Le biais du tarif en vigueur, qui permettait à un producteur d'obtenir une meilleure rentabilité de son installation en sous-dimensionnant ses machines (12), est éliminé par l'allongement de la première période tarifaire. Ce biais avait pour inconvénient, à vitesse de vent donnée, de maximiser concomitamment la rentabilité pour l'investisseur et le coût unitaire pour la collectivité et de minimiser les volumes produits. Cependant, l'allongement envisagé de la première période, qui ne s'accompagne d'aucune diminution du tarif en niveau constitue, in fine, un revenu supplémentaire. En première approche, il eût été préférable de déterminer des tarifs haut et bas, à des niveaux indépendants des caractéristiques de l'installation ou du site, et de conditionner le passage de l'un à l'autre au volume de production.
Le nombre de projets déposés en préfecture (13) depuis la publication de l'arrêté tarifaire du 8 juin 2001, pour beaucoup entravés par des difficultés d'acceptation, et la spéculation foncière, matérialisée par la forte augmentation des loyers sur les sites d'implantation, démontrent l'attractivité du tarif en vigueur. Le relèvement envisagé risque d'accroître la pression des investisseurs et d'exacerber les conflits aux dépens du consommateur et de la mission de service public de l'électricité.
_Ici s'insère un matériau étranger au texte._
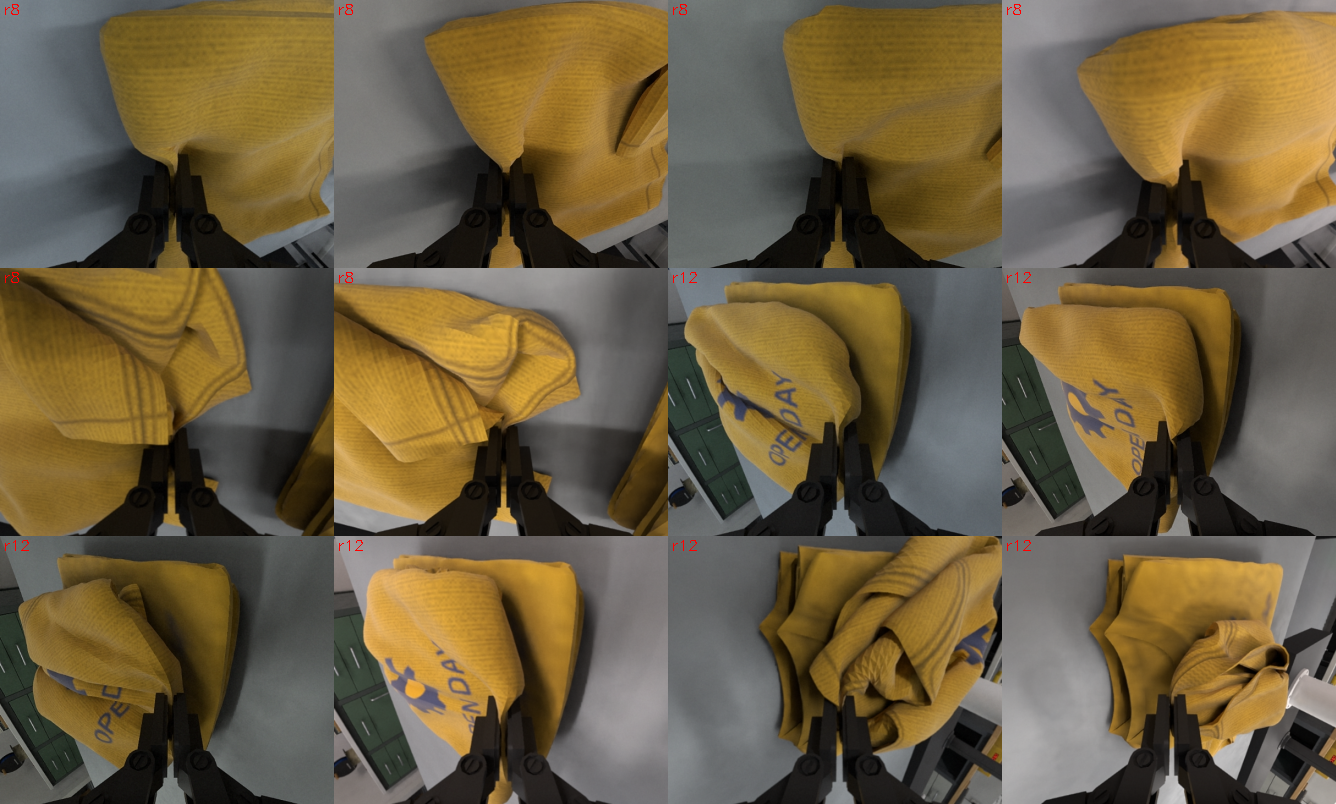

La Commission de régulation de l'énergie en appelle à une meilleure organisation des procédures d'agrément et souligne l'avantage économique et social dont bénéficierait la collectivité à adapter le rythme et les objectifs de développement de la filière à la capacité d'acceptation locale.
L'ensemble des données qui précèdent conduit la CRE à considérer que le tarif proposé est trop élevé si on le compare aux coûts de la filière éolienne. Dans les conditions de financement et de marché actuelles, même dans l'hypothèse de coûts la plus défavorable, un tarif diminué d'au moins 6 % pour les installations fonctionnant 2 400 h/an (soit 5 EUR/MWh durant les dix premières années) et de 10 % pour les installations fonctionnant 2 600 h/an suffirait à rémunérer les investisseurs.